One student assisted in processing a collection containing the equipment and personal belongings of NAZI saboteurs that secretly landed on the American coastline in World War II.  The unprocessed collection still contained uniforms, underwear, dried-up life-savers – all routine items.  The collection, however also still contained TNT to be used for making bombs.  Upon discovery, the TNT was removed from the collection and properly disposed.

Another student was able to assist in providing visiting Italian archivists documents regarding Iraqi monuments damaged during the war. The documents will be used to assist in the reconstruction of the war damaged monuments.  She expressed the great satisfaction it gave her to assist in this reconstruction effort and to see archival materials used to assist in contemporary activities.

Another student expressed the awe and sense of privilege she felt when she was able to see and handle documents associated with the first session of the U.S. Congress.  They included the signatures of several of the “founding fathers.”  The experience truly instilled the sense of “enduring value” infused in archivists by their information collections.
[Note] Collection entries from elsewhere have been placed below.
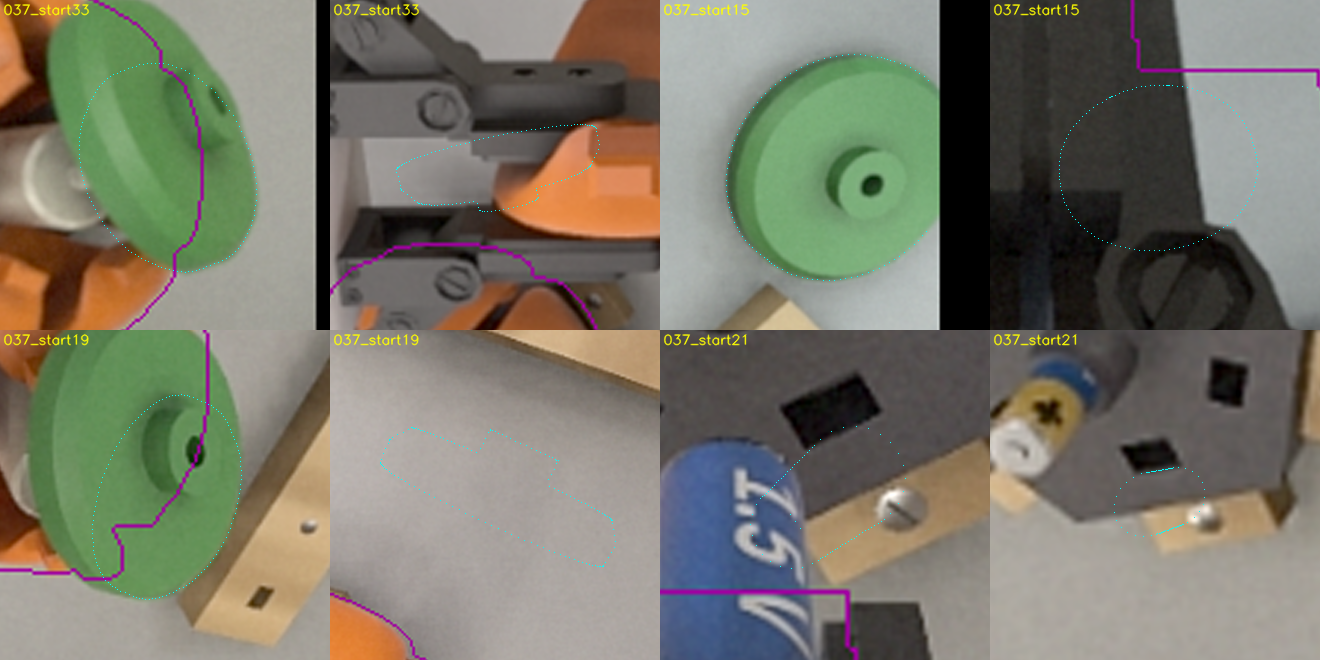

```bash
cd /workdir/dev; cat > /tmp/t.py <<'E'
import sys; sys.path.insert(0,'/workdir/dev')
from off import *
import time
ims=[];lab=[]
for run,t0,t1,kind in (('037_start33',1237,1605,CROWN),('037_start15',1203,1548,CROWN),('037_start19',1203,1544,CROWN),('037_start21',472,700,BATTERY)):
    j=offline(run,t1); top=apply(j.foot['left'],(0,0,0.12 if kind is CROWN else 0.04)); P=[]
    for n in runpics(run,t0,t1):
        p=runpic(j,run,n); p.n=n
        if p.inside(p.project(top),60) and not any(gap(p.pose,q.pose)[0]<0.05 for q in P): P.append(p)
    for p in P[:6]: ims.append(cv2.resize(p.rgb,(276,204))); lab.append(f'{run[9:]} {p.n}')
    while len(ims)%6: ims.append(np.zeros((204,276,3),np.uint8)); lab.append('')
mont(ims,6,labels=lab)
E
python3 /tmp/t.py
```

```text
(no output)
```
While students usually are used to address archival backlogs or assist with routine administrative tasks, they also are assigned other tasks regular staff cannot get to or can not reach agreement on.  One repository used a student, as a neutral outside party, to gather information on the multiple, conflicting metadata systems then in use and to provide a professional decision on the best path forward.

The prize for the most unexpected archival materials uncovered in the spring of 2008 goes to the student who, while processing motion picture films, opened several film cans and discovered “tasteful, artistic” soft core pornography.  The mystery of why the pictures were stored inside motion picture film cans may never be solved, but we can now picture what projectionists do while running a film for umpteenth time!